Might help us get this from your head into ours. :grinning:

tilgovi commented 9 years ago

This issue should be clarified to discuss one of the following two use cases:

I'm going to speak only about the first for now. I will refer to our API Server (/api) and our Account Server (/login, /register, etc).

Right now our API Server and our Account Server share one set of client credentials provided by an .ini file. We're still using a bit of legacy code here, but as of last week our API Server supports JWT Bearer Tokens as authorization grants, for which there's a reasonable spec. Our client-side application obtains a JWT from the Account Server and then exchanges it for an access token with the API Server. (Aside: right now both tokens are JWTs, but there's no reason that has to be the case and switching to smaller, opaque access tokens would reduce the payload on API requests.)

Our API Server knows nothing about accounts. It accepts an identity token signed by a valid issuer (currently only one, from the .ini file) and provides an access token in response, associated with a tuple of (user, issuer). Our database searches are segmented on issuer, so we can in theory have multiple sandboxes for annotations belonging to the users of different services (the use case I'm leaving out for now).

I have a feeling that the API Server should, at its core, stay pretty stupid. Right now, since its access tokens are JWTs, it can validate these with the known credentials in an otherwise stateless fashion. It would be wise for us to stop assuming this and start storing bearer tokens.

However, I'd like to keep client credentials out of the API Server as much as possible. For the 3rd-party application consuming Hypothesis users scenario, our Account Server is still the only valid issuer. No credential storage required. In order to authorize third party applications, though, our Account Server does need to be able to issue and store client credentials.

Here's what I think we need for the API Server:

Here's what I think we need for the Account Server:

I have more thoughts about the use case of BYO-users, but let's clarify this issue to be only about the other and discuss that separately.

BigBlueHat commented 9 years ago

:+1: to keeping this focused on the Hypothes.is user + "other" application use-case.

I'm making issues for each of those bullet points (on h), and connecting them here. Hope that's helpful.

judell commented 9 years ago

A lot of moving parts, all needed in the long run. Shorter-term, can we provide early-adopters/tirekickers with long-lived tokens they can pass on the URL-line, to make experimentation frictionless?

tilgovi commented 9 years ago

I don't think any part of this is actually that complicated and the groundwork is there. If we want to do it let's just talk next week about the cost.

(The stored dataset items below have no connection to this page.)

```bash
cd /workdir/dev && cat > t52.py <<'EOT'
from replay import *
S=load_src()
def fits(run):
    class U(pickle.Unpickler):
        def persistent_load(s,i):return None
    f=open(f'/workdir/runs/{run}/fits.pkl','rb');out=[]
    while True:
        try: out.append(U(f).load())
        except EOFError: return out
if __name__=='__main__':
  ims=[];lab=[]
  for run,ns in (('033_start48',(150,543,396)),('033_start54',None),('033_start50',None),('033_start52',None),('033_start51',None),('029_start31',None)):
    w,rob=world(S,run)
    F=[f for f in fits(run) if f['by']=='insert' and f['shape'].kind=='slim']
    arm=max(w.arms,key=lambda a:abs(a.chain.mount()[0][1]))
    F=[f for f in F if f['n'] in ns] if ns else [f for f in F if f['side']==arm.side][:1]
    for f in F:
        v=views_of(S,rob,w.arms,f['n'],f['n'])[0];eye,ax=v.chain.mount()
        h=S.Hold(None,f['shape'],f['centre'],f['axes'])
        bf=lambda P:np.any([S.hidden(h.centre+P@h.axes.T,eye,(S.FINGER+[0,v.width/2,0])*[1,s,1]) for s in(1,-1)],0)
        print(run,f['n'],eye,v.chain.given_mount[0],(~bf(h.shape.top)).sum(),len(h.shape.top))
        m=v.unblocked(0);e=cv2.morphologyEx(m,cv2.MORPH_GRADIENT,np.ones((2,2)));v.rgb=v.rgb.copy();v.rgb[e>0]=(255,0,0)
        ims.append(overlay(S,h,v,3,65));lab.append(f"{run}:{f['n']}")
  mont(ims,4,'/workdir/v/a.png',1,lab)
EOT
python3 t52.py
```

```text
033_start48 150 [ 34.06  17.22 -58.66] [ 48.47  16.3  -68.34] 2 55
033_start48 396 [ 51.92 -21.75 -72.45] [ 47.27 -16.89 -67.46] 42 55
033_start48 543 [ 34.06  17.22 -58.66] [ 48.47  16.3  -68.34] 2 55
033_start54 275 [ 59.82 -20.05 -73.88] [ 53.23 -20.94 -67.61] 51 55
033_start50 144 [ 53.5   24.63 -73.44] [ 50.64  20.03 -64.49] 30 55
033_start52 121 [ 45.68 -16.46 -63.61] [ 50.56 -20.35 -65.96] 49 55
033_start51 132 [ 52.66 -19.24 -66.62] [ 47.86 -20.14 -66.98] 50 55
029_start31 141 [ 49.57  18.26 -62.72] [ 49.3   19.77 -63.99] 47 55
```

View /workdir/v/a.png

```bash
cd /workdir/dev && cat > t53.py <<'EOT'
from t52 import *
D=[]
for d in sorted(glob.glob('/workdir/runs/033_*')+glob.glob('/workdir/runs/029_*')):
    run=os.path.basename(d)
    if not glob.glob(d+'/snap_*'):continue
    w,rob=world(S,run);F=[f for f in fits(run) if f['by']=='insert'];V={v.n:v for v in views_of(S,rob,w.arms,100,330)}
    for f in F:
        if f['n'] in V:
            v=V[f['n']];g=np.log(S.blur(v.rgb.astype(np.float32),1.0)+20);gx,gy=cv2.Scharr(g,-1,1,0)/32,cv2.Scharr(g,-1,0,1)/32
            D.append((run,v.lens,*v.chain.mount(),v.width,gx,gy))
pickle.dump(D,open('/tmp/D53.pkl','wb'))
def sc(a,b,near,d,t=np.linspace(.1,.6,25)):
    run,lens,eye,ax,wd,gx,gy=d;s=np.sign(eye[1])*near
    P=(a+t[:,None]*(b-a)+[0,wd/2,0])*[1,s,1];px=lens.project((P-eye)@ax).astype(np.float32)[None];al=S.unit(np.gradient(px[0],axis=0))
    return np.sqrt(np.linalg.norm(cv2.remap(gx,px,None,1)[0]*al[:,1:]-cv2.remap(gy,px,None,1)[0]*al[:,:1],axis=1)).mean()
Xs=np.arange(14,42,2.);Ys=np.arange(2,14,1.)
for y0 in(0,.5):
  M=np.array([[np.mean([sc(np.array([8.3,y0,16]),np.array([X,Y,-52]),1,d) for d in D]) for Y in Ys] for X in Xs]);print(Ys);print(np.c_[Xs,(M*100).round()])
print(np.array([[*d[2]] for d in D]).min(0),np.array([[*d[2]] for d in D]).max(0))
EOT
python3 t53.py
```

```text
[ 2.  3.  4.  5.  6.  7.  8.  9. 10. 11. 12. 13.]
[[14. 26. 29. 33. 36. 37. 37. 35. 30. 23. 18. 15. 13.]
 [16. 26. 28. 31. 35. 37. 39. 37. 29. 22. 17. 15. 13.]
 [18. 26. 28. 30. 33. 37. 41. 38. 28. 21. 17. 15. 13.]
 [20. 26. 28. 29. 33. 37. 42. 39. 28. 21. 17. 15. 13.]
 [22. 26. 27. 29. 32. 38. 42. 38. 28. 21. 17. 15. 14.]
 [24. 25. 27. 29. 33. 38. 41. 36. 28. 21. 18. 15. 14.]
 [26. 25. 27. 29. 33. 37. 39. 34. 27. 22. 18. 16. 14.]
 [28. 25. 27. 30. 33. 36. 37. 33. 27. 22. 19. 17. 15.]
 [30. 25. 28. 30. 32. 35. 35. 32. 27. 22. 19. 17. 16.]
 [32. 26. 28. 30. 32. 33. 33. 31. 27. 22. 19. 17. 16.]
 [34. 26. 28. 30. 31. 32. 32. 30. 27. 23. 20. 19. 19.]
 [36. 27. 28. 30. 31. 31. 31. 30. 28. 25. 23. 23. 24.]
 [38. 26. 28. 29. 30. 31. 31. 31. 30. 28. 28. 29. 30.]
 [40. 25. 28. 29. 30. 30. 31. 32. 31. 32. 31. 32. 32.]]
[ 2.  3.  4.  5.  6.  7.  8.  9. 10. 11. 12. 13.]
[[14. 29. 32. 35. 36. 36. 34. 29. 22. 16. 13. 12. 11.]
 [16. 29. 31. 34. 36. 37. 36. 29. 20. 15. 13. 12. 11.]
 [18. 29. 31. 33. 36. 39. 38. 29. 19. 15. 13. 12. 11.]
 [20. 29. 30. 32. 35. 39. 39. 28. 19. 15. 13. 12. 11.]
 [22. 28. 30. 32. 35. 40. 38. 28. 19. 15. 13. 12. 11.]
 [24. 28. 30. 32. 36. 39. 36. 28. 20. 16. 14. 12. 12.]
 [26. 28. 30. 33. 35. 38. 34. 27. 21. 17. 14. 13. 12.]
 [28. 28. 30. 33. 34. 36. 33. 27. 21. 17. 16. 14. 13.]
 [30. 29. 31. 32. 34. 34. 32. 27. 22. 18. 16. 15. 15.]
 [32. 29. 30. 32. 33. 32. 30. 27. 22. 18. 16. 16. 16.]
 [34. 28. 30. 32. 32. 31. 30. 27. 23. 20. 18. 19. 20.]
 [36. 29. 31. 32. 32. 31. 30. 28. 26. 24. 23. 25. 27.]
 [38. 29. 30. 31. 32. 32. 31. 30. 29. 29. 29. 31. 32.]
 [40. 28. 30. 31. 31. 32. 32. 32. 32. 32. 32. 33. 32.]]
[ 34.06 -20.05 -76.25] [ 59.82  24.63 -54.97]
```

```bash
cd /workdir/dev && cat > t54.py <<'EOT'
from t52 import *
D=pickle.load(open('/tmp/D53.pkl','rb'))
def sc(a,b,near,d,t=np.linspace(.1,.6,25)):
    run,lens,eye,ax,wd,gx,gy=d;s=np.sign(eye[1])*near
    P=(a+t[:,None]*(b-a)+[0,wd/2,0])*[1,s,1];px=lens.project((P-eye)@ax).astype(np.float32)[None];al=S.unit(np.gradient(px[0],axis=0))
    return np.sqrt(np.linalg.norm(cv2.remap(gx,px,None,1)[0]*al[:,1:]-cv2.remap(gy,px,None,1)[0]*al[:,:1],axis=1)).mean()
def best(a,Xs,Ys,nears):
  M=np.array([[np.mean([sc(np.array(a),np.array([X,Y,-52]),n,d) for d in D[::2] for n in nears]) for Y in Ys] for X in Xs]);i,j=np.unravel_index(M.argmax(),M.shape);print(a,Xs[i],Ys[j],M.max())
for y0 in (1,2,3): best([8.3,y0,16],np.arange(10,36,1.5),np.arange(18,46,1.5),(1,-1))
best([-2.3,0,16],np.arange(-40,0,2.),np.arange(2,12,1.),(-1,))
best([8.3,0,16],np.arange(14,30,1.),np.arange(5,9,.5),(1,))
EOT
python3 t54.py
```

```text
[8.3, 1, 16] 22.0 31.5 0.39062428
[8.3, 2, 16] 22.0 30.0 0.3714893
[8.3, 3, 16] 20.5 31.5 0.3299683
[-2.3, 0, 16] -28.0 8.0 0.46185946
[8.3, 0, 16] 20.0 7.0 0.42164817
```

judell commented 9 years ago

OK. To be clear I'm looking for a way to simplify experimentation with the API. Even just name+pw over https as a starter. It's early days and we need a low activation threshold to ensure interested devs can tirekick and give feedback.

BigBlueHat commented 9 years ago

:+1: for HTTP Basic Auth over https...for now.

In the past we've run up against the "but we're gonna change the API...so don't tell people to use it." Let's just declare it as "experimental" / "highly subject to change" (in a blog post, etc), and work harder (/me volunteers) to craft a more dependable API deliverable (alongside our W3C work) to get this ready for production consumption.

Sound like a plan? :smiley:

My personal user story:

As a developer advocate, I want stuff to give to developers, so that they can develop.